Conan’s response is priceless: “Everyone knows there are men who take the form of wolves at will. But why did he kill his servants?”
They agree to escape without trying to kill the were-thing, but infer that every exit is trapped. They find a half-naked man lying limply in a corridor… and it’s Nabonidus! Conan wants to kill him on the assumption that he’ll werewolf out and be immune to normal weapons immediately upon waking, but Murilo stops him. The priest reveals that his pet ape Thak beat him and stole his robe. And there’s further wacky miscommunication: his threat to Murilo was supposed to be understood as exile, not the death penalty.
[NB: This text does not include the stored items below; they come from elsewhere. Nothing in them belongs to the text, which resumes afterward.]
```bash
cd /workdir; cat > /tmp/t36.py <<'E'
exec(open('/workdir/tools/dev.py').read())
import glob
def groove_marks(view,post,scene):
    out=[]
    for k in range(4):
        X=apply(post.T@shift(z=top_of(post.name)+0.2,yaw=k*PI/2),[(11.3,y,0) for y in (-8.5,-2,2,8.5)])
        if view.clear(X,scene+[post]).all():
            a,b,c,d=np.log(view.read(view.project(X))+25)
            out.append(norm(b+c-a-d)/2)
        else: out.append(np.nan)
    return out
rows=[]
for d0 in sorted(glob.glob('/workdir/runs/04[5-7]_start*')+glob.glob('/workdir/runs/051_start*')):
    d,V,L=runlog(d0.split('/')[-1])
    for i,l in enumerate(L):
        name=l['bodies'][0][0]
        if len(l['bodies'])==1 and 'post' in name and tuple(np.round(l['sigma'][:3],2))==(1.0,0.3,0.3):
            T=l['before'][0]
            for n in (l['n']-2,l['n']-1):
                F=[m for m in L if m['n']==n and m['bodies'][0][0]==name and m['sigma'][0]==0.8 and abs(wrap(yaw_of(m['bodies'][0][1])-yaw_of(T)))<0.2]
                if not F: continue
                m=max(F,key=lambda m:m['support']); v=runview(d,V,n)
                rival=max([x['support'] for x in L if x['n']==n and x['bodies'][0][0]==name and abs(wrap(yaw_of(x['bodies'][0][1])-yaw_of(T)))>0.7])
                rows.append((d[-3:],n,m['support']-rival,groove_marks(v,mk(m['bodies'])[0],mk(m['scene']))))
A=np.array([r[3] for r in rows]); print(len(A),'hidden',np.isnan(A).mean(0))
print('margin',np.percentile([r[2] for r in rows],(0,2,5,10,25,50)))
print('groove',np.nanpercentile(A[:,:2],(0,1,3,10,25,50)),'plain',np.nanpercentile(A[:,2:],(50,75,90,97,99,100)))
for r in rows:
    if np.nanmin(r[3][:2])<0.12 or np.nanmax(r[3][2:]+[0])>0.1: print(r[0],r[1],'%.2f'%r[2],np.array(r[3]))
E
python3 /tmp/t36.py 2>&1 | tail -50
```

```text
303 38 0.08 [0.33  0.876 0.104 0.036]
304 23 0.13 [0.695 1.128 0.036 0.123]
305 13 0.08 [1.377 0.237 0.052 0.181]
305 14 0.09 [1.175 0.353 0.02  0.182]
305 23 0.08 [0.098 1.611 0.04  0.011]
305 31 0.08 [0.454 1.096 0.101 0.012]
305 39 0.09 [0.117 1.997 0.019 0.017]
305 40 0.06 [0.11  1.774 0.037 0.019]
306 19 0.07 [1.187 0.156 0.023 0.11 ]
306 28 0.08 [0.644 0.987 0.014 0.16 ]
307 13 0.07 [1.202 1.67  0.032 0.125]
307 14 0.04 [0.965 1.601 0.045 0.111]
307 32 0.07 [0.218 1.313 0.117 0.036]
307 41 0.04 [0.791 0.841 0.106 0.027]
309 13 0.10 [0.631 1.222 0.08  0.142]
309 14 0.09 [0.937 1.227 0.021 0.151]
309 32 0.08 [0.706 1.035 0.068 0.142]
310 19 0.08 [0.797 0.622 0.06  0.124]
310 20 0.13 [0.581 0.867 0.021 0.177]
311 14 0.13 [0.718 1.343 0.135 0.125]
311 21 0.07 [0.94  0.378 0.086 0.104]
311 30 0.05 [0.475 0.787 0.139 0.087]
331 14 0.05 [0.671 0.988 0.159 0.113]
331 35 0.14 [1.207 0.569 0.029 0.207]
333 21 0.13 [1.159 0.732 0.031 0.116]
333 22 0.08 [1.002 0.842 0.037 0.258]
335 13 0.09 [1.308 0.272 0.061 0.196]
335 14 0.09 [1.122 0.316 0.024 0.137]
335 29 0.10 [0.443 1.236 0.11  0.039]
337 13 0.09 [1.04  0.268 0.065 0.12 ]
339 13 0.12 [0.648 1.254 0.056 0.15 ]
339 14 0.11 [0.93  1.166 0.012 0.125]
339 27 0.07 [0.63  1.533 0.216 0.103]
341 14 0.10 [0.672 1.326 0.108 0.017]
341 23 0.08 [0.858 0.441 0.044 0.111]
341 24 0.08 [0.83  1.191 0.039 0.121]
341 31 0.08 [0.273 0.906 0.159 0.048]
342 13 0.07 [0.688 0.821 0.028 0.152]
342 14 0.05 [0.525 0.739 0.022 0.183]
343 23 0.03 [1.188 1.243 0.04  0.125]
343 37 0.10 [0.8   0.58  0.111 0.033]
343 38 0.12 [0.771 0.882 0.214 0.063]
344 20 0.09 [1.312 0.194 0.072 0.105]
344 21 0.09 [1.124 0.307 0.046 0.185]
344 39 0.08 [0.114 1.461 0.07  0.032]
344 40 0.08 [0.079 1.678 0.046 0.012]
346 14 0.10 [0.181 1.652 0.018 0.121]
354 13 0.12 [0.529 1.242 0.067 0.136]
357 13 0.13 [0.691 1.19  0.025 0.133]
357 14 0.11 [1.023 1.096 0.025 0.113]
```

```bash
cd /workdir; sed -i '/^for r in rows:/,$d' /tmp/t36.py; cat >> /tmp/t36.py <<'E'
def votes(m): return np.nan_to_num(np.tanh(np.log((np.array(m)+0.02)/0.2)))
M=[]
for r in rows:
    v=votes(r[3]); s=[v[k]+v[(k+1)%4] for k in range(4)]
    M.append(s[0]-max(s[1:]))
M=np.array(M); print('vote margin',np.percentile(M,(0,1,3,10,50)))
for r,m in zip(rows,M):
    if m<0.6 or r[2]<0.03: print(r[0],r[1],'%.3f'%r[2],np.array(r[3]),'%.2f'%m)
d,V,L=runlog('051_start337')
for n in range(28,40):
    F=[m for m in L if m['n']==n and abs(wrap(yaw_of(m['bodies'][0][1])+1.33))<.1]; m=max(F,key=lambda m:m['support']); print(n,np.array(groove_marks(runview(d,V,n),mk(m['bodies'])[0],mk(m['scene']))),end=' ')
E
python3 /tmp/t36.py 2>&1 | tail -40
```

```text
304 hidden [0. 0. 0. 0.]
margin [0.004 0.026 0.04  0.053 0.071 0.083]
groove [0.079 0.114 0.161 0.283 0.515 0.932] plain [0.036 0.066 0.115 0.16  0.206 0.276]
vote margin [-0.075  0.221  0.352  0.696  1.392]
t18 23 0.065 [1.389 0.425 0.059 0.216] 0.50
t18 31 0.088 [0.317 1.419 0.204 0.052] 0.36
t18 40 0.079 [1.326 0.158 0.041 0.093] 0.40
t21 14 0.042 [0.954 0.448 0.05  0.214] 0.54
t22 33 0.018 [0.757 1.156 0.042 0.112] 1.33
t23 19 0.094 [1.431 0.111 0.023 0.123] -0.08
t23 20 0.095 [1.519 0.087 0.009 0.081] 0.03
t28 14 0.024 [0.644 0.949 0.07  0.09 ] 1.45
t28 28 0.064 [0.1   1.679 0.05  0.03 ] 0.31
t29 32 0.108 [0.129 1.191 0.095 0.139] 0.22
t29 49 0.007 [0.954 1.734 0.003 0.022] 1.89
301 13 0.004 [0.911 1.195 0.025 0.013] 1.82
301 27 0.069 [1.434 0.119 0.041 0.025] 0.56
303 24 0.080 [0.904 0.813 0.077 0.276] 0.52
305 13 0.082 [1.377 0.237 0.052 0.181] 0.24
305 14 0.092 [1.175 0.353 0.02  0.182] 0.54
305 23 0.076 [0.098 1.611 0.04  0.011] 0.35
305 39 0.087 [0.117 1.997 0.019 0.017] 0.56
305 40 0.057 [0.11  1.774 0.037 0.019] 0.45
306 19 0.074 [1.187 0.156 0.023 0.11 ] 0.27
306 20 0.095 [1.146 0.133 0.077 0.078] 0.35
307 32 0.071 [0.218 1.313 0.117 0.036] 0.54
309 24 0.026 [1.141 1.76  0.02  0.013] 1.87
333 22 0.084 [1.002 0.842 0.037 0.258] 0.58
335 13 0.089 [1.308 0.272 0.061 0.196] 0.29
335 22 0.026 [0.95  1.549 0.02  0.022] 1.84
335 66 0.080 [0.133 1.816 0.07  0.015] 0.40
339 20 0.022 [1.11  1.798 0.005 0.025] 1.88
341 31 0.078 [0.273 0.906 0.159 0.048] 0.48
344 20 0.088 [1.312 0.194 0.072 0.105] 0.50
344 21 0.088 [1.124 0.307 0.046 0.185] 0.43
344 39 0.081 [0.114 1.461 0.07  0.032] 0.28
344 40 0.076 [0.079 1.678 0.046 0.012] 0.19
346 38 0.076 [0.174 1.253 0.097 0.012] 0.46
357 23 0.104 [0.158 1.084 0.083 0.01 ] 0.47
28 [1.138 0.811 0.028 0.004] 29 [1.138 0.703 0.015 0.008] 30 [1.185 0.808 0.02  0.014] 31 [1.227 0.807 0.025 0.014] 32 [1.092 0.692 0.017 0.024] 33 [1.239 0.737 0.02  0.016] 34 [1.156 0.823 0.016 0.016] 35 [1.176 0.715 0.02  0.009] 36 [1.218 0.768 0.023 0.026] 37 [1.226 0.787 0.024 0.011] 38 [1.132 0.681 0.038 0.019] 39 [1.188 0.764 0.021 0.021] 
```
And why? Murilo bribed someone to filch state secrets, which he in turn sold to rival powers. Murilo retorts that Nabonidus swindles the king, so hey, we’re all three thieves. They agree to work together: they’ll overcome Thak so the priest is back in charge of the house, not report Murilo to the king, and let Conan escape the city to ply his trade in another.
It seems that Thak’s species is something like Australopithecus, and Nabonidus knows about evolution, saying “If they are not exterminated, I believe they will become human beings in perhaps a hundred thousand years… They dwell in the high crags of well-nigh inaccessible mountains, knowing nothing of fire or the making of shelter or garments, or the use of weapons. Yet they have a language of a sort,”
They observe Thak on the main floor through a series of mirrors, the invention amazing Murilo but not Conan, who shrugs it off as witchcraft. A gang of “ardent young nationalists” breaks into the house, and Thak knows how to activate traps to kill them.
(To last story’s deadly black lotus off Khitai we now add “The dust of the gray lotus, from the Swamps of the Dead, beyond the land of Khitai.” It seems to give you instant rabies.)
Eventually Conan gets Thak in a leglock and tries frantically to not get killed in the clench while stabbing him with a sword. (This is why you need usable grappling rules) Succeeding, he says “I have slain a man tonight, not a beast. I will count him among the chiefs whose souls I’ve sent into the dark, and my women will sing of him.”
Well, shoot. We see Conan with more than a dozen love interests by Howard’s own pen alone, before getting into the later authors, and I don’t think we ever see him teaching a woman to sing the Ballad of Thak.
Just one more plot twist before the end: Nabonidus betrays them. He’s going to pull a rope that opens a trap door down to the acid pit, dissolving Murilo along with Conan and Thak – hey, I only swore not to get you killed by the king! - Conan quickly dispatches him with a thrown piece of furniture and says Murilo promised him gold and a horse for his death.

This story was published in the January 1934 issue of Weird Tales. You’ll notice that despite that despite being written for that market, there’s no demonstrable supernatural element. Claims of magic only appear as part of the comic misunderstandings. This tone is a fun change of pace for the series, but the story’s just not as good as “The Tower of the Elephant”, which it cribbed several bits from (lotus powder, worrying about a wall, and Conan stripping to his loincloth as he leaves a building).
This image at the top is Frank Frazetta's cover for Conan from the Lancer Conan paperback series, the first time this story was illustrated.